Les résultats annoncés consacrent également la défaite du camp du ‘non’ (1.6 million de voix, soit à peine 7% du corps électoral). Les mots d’ordre des deux principaux partis islamistes, le MSP et le FJD, n’ont pas été suivis, mais on retient surtout le rejet massif par le peuple du discours haineux de ceux qui ont appelé à refuser la nouvelle constitution pour la place qu’elle donne à tamazight. Vu sous cet angle, le grand vainqueur de cette consultation c’est la cohésion nationale.

L’autre élément nouveau, inattendu également, c’est l’hospitalisation surprise du président de la République quelques jours avant le scrutin.

Il est hasardeux de spéculer sur la nature de la maladie du chef de l’État, sa durée probable ou ses retombées politiques, mais il reste certain que les choses sérieuses commenceront pour Abdelmadjid Tebboune dès que sa convalescence aura pris fin. Première grosse interrogation : les réformes et les différents chantiers promis pourront-ils être lancés sans le règlement de la crise politique qui dure depuis février 2019, notamment à lumière des retombées de ce référendum du 1er novembre ?

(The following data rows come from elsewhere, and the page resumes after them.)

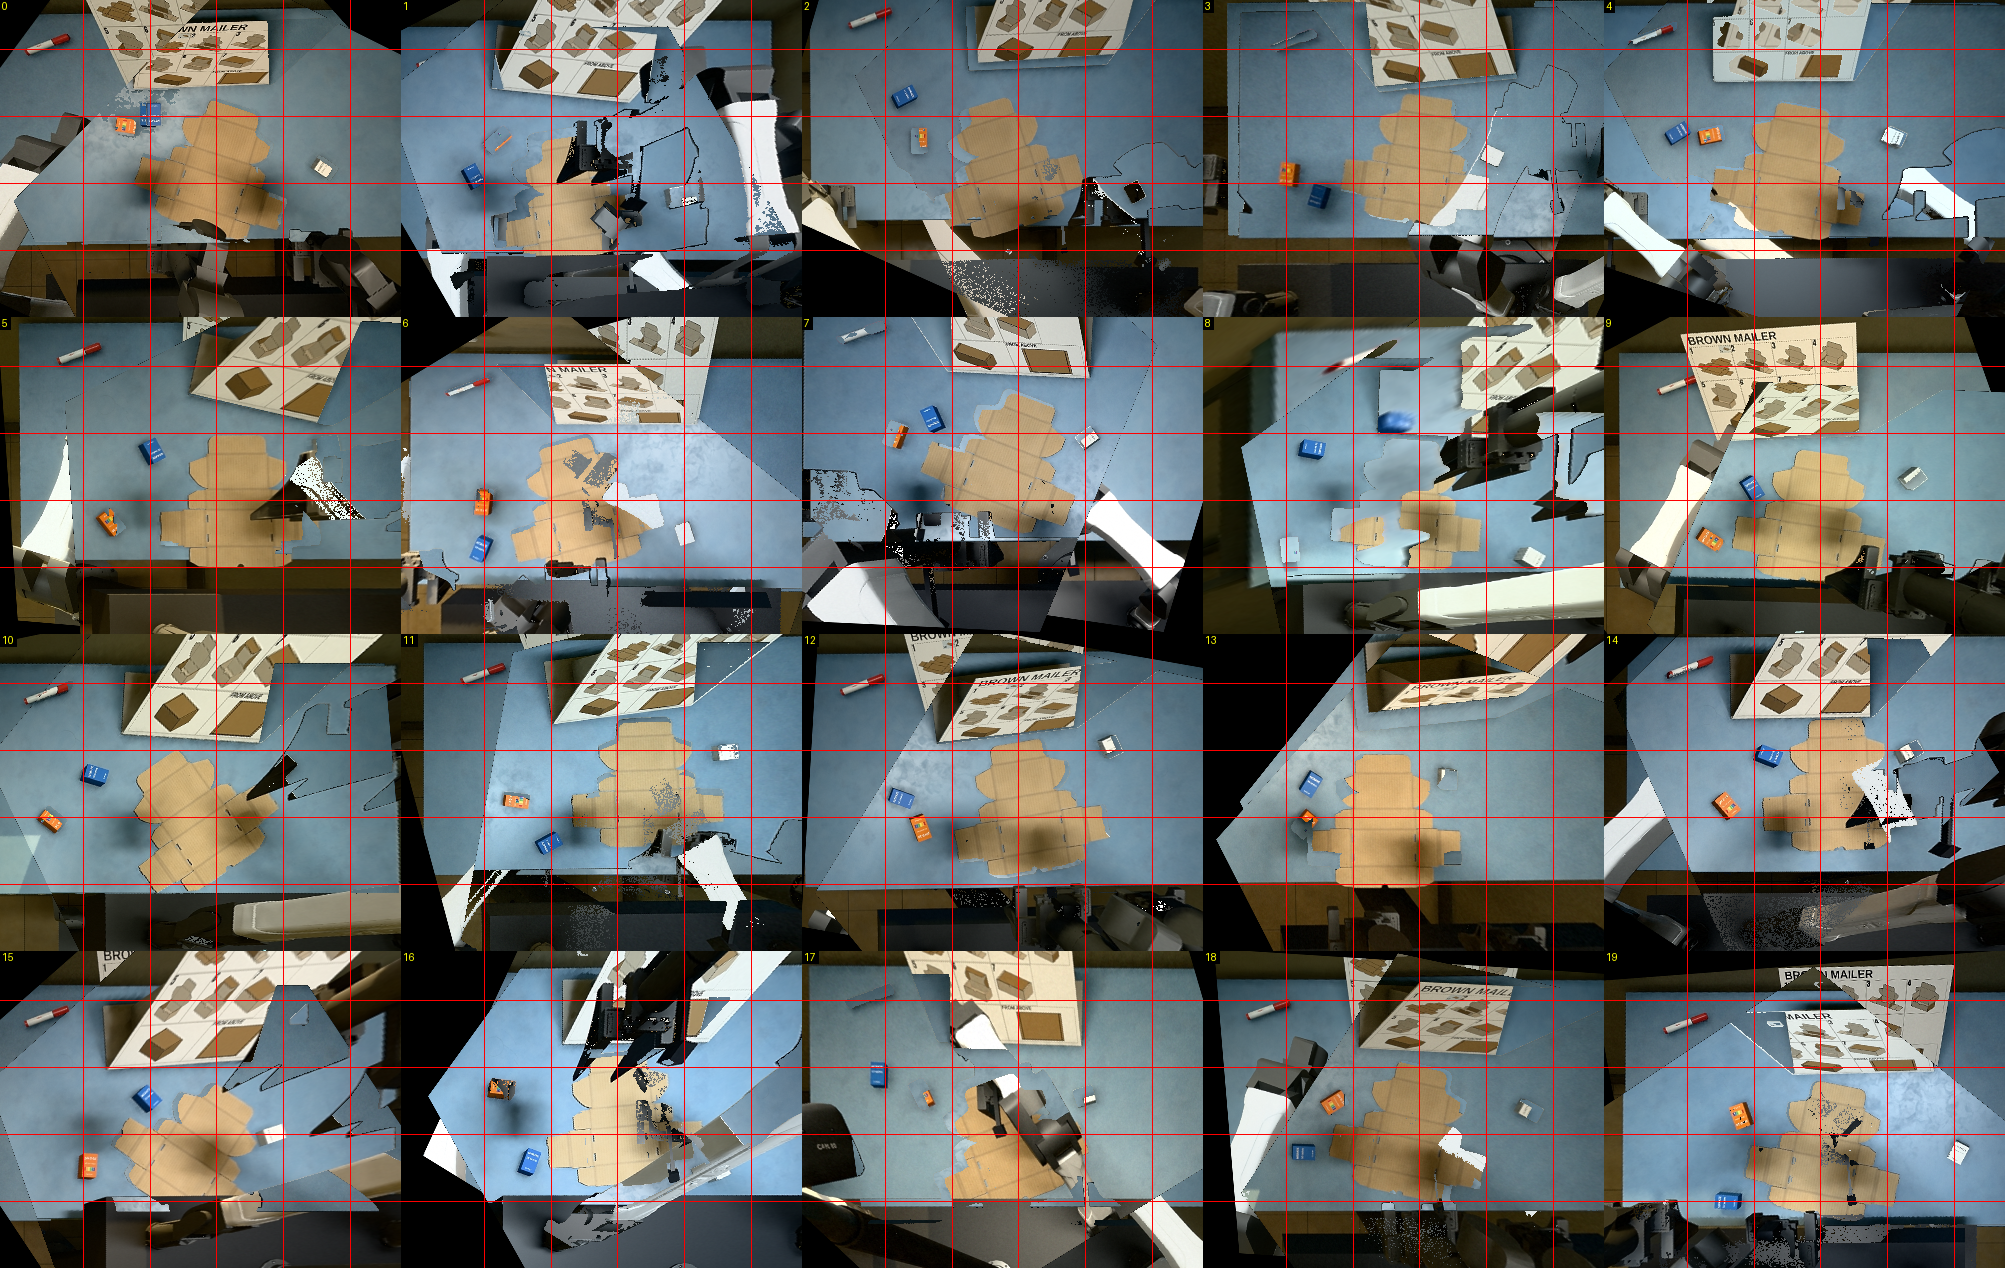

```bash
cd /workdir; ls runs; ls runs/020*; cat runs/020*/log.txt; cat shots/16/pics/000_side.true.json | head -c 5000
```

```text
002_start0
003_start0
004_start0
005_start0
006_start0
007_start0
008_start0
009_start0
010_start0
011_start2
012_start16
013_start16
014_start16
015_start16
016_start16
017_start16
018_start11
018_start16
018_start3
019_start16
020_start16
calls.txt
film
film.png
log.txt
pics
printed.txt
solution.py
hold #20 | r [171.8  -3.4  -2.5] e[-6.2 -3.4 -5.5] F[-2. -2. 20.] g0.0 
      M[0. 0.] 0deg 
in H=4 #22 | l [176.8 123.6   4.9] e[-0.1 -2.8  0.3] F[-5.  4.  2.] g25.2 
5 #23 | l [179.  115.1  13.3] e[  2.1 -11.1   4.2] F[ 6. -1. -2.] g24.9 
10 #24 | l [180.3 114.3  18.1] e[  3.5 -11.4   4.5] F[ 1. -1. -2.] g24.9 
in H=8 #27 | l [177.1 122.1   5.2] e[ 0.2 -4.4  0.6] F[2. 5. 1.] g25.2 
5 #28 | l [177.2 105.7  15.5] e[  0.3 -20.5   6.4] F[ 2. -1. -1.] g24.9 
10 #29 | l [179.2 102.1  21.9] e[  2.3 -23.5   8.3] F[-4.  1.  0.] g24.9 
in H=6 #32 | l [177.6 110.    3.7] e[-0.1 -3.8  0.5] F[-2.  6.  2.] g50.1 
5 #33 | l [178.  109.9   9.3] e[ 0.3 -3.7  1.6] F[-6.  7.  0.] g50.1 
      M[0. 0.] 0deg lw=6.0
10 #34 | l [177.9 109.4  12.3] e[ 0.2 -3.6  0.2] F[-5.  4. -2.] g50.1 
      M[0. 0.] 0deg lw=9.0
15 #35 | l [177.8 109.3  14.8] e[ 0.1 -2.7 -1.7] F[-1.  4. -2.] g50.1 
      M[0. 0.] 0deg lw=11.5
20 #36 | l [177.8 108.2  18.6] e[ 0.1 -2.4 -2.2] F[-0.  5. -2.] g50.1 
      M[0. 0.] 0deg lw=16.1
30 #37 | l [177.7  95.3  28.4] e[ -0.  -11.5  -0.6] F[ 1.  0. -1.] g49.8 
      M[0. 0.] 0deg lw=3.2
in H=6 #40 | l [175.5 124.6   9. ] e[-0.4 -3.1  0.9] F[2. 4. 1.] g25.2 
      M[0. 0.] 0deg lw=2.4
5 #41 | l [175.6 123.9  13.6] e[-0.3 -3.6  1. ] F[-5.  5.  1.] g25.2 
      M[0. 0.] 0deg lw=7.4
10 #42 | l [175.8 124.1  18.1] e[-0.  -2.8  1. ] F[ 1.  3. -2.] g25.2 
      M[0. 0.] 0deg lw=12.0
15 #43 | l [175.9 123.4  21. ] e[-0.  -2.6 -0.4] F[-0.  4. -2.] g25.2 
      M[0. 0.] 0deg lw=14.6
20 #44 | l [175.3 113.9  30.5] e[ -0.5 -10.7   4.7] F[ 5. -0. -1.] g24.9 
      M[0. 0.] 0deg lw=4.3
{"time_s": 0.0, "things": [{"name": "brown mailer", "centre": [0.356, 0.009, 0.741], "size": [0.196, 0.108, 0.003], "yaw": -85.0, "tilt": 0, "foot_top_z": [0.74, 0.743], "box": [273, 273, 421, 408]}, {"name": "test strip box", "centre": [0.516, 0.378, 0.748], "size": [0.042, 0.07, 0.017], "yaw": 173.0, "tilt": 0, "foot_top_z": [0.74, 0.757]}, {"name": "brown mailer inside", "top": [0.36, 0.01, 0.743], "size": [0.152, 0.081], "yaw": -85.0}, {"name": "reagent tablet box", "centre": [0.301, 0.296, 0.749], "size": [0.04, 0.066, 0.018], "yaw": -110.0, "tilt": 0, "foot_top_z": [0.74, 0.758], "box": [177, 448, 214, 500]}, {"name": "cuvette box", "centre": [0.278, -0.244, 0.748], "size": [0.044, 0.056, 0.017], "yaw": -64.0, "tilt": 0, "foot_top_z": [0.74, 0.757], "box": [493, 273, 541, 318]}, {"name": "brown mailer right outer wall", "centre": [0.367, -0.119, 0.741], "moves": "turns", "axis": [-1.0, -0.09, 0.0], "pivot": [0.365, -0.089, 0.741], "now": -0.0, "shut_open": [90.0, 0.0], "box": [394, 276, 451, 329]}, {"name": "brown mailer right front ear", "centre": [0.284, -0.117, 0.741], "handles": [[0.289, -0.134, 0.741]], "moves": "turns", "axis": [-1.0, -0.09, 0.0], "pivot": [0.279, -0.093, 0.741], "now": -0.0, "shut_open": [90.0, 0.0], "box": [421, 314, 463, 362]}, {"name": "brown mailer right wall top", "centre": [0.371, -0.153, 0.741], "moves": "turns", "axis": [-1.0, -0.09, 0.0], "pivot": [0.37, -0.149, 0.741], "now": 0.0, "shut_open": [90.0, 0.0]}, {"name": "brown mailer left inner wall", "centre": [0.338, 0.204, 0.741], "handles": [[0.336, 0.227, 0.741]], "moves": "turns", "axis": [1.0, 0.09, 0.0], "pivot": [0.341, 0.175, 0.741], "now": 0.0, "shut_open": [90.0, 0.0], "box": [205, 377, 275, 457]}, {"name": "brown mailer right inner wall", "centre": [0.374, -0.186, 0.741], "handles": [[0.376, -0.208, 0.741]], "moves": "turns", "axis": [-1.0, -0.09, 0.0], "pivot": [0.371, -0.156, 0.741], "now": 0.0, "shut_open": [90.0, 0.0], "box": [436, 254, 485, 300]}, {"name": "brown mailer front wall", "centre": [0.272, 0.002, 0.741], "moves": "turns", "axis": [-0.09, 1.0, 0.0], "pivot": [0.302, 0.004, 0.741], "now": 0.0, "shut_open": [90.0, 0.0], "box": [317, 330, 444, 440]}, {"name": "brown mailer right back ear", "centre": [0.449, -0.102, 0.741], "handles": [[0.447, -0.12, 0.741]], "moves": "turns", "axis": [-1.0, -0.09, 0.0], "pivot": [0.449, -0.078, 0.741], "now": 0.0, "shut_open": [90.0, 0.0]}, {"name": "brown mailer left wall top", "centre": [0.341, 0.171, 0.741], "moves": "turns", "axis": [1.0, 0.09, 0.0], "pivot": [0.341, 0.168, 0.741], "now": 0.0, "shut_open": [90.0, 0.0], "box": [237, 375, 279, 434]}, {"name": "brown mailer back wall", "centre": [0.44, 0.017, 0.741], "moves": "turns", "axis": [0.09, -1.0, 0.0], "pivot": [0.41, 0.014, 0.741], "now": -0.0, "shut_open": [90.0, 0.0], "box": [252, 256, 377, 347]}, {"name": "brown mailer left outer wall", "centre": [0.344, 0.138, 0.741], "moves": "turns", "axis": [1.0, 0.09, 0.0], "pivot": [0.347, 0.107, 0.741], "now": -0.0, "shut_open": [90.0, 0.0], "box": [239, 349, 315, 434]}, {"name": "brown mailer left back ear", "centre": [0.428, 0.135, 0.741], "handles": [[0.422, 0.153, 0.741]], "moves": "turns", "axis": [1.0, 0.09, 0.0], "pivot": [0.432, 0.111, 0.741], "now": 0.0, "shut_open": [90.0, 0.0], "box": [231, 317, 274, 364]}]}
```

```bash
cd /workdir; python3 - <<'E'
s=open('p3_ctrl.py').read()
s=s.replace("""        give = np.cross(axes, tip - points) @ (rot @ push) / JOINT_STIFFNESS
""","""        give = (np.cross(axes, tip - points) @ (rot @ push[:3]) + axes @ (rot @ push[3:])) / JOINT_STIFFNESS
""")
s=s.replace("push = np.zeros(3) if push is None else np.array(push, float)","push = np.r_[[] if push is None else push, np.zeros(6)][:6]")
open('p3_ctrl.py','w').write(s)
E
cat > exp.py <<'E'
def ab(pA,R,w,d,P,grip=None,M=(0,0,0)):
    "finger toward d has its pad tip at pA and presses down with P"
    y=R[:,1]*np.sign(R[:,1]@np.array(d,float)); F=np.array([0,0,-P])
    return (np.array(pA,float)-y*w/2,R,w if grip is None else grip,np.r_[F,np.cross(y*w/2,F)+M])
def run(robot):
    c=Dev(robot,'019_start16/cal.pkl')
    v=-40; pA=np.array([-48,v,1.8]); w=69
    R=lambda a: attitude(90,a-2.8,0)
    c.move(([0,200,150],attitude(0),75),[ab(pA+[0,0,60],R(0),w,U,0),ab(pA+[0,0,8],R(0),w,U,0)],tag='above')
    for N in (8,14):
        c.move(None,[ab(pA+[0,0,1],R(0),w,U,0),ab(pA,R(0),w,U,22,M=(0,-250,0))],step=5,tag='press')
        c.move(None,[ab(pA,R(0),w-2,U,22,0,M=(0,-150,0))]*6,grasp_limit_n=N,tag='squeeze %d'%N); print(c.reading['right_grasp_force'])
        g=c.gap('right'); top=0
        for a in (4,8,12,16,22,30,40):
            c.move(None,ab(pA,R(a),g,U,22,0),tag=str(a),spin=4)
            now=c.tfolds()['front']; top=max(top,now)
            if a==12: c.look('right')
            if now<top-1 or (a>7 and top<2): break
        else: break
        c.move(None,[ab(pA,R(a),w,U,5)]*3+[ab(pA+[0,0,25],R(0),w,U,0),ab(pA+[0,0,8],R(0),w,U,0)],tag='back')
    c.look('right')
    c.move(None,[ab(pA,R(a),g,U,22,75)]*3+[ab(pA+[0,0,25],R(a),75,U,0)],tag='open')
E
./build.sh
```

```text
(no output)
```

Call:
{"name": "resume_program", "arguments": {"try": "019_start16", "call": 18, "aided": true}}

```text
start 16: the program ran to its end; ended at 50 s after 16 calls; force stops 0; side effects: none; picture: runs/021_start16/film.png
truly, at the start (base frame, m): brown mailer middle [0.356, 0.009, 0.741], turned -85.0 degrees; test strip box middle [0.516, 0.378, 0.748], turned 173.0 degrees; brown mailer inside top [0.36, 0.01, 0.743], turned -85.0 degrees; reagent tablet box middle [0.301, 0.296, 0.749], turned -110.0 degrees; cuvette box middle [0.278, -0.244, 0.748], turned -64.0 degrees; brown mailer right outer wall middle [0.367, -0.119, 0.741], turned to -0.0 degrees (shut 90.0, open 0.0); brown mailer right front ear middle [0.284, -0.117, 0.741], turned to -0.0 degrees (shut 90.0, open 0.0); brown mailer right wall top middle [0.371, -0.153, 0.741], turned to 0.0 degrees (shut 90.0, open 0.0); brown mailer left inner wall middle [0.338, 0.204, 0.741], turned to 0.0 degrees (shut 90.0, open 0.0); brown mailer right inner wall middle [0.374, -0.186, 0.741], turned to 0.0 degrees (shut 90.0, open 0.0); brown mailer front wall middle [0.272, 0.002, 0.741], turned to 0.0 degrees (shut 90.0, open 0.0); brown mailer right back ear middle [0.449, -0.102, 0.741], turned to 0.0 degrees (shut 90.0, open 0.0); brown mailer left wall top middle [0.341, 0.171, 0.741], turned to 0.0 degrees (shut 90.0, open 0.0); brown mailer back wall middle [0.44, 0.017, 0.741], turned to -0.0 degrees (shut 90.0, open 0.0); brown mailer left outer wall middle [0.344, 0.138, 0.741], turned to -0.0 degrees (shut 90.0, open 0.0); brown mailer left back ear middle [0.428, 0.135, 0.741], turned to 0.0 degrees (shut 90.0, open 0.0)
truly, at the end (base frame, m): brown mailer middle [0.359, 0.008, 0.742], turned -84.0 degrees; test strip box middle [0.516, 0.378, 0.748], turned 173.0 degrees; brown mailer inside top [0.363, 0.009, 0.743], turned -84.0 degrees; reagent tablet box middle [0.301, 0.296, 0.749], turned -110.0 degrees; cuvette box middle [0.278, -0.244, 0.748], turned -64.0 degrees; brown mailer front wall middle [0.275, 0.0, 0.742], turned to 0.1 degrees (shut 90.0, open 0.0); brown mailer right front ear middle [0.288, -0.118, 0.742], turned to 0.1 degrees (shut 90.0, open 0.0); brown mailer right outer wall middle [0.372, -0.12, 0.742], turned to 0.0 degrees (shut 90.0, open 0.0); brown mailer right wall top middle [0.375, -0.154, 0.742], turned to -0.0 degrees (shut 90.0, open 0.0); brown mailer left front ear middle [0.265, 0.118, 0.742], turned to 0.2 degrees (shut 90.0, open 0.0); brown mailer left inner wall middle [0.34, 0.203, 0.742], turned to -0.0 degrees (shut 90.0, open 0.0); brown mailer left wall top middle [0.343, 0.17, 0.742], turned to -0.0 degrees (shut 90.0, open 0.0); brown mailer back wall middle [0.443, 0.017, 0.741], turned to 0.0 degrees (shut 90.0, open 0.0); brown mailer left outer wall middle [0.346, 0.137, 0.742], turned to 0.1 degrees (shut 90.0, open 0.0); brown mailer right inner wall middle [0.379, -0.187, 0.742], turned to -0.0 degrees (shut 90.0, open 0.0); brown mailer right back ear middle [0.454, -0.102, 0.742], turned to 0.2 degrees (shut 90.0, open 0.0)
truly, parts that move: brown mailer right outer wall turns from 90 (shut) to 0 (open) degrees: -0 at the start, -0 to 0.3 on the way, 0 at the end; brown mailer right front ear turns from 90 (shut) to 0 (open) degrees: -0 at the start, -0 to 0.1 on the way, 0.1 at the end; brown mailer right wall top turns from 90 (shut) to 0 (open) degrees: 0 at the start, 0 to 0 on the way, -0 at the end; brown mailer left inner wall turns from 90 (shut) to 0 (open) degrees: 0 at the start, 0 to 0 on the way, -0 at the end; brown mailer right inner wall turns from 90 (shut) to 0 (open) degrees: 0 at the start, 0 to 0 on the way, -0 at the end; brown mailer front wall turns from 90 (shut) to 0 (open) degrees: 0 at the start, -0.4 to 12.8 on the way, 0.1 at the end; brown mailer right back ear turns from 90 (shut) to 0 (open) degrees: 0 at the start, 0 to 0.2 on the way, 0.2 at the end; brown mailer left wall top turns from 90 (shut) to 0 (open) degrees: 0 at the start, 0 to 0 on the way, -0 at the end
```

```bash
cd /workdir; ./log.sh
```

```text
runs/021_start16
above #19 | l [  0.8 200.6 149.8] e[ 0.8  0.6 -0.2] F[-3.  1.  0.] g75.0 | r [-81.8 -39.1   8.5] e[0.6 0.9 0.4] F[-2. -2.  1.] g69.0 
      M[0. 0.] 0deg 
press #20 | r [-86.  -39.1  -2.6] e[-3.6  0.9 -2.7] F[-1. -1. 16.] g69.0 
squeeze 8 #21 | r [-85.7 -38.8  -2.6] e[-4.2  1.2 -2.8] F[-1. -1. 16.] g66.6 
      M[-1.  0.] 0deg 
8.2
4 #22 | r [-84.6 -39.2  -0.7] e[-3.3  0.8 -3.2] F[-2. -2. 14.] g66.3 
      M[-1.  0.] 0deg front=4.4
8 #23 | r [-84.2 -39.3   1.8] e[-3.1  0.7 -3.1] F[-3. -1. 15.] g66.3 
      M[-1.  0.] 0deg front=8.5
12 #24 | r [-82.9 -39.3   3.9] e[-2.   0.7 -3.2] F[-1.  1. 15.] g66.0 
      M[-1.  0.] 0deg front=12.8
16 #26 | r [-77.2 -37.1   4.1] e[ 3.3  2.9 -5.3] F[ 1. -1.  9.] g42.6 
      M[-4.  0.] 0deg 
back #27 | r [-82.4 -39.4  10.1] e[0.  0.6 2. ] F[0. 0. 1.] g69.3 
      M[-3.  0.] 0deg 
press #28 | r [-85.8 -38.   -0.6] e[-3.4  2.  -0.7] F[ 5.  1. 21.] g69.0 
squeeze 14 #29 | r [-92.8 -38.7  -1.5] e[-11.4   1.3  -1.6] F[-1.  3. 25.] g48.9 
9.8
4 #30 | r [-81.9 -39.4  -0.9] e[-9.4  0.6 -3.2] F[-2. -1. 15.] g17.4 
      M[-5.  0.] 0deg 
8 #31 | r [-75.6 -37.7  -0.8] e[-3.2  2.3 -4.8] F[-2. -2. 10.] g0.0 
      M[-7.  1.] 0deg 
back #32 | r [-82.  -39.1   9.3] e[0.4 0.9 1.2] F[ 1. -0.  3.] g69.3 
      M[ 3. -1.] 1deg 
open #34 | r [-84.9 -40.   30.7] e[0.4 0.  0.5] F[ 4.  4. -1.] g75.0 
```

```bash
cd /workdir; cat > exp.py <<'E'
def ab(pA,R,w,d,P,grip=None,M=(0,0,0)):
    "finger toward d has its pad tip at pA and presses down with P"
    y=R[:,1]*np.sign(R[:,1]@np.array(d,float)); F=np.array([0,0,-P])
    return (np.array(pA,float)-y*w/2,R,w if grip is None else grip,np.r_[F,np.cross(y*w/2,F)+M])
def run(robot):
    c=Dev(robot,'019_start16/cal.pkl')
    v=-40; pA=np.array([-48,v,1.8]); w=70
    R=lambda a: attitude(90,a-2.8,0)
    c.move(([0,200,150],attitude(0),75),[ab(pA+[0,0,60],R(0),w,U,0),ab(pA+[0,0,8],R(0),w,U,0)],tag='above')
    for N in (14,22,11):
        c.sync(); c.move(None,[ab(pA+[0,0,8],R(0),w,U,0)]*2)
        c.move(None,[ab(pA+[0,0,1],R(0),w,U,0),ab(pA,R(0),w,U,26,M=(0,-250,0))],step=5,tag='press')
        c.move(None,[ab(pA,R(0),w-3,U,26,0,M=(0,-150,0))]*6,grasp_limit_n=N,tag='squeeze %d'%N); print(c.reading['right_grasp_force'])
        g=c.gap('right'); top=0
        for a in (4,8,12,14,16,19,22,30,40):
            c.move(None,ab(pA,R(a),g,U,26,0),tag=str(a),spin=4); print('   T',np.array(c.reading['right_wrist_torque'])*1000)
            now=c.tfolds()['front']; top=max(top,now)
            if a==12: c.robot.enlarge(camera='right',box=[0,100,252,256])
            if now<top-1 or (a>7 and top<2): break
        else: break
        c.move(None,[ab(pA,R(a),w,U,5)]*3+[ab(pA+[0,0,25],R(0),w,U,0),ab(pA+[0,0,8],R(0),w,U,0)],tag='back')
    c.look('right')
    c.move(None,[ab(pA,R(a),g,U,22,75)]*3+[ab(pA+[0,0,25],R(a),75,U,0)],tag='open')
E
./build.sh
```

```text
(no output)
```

Le règlement de la crise politique, par un dialogue direct avec l’ensemble des acteurs politiques, est au moins tout aussi important pour la suite que l’élaboration et l’adoption de la loi fondamentale amendée. La nouvelle loi électorale, dont l’élaboration est confiée à un comité d’experts, ne sera qu’une formalité, mais il faudra un climat plus apaisé et une large adhésion de la classe politique pour tenir des élections législatives puis locales réellement crédibles. En l’état actuel des choses, le risque est de se retrouver avec un nouveau Parlement, dominé par les mêmes forces politiques qui ont soutenu le président déchu Abdelaziz Bouteflika durant ses vingt ans de règne.

L’économie, prochain défi

Or, pour nombre d’observateurs, le renouvellement des assemblées élues constituera la première grande étape du processus de changement et un sérieux test pour la volonté du pouvoir d’édifier une « nouvelle Algérie » et de couper avec les pratiques de l’ancien régime.

Le volet politique est à lui seul un énorme chantier dont dépendra la conduite de celui, plus important, de la relance économique.

Depuis huit mois, le pays fait face à une double crise sanitaire et économique. La pandémie de Covid-19 ne s’estompe pas, elle revient même en force depuis quelques semaines, avec le risque de voir son coût social et économique s’alourdir et de remettre à plus tard la reprise normale de l’activité.

Le pays a traversé la crise ces huit derniers mois sans impact trop visible sur le plan social. Il dispose encore de quelque 50 milliards de dollars de réserves de change et il pourra encore tenir, comme l’a assuré le président de la République l’été dernier, le temps de relancer la machine économique et l’appareil productif national.

Mais chaque jour qui passe rend cette relance plus qu’urgente. À la fin de l’année prochaine, les réserves de change descendront sous 47 milliards de dollars selon les prévisions de la loi de finances 2021et elles pourraient continuer à fondre si les prix du baril ne remontent pas substantiellement et si l’Algérie ne trouve pas autre chose à vendre que son pétrole et son gaz.

Lors de sa rencontre avec les opérateurs économiques, en août dernier, le président Tebboune avait affiché des objectifs ambitieux concernant les exportations hors hydrocarbures qu’il a dit vouloir porter à 5 milliards de dollars dès l’année prochaine, contre 2.5 milliards actuellement.

La réalisation de cet objectif, et plus globalement celui de la relance économique, appelle l’engagement dès maintenant du processus de réformes, d’ouverture économique et d’amélioration du climat des affaires. Avec le préalable de stabiliser et d’apaiser l’atmosphère politique. C’est le prochain défi du président et de son gouvernement maintenant que les amendements constitutionnels voulus sont approuvés.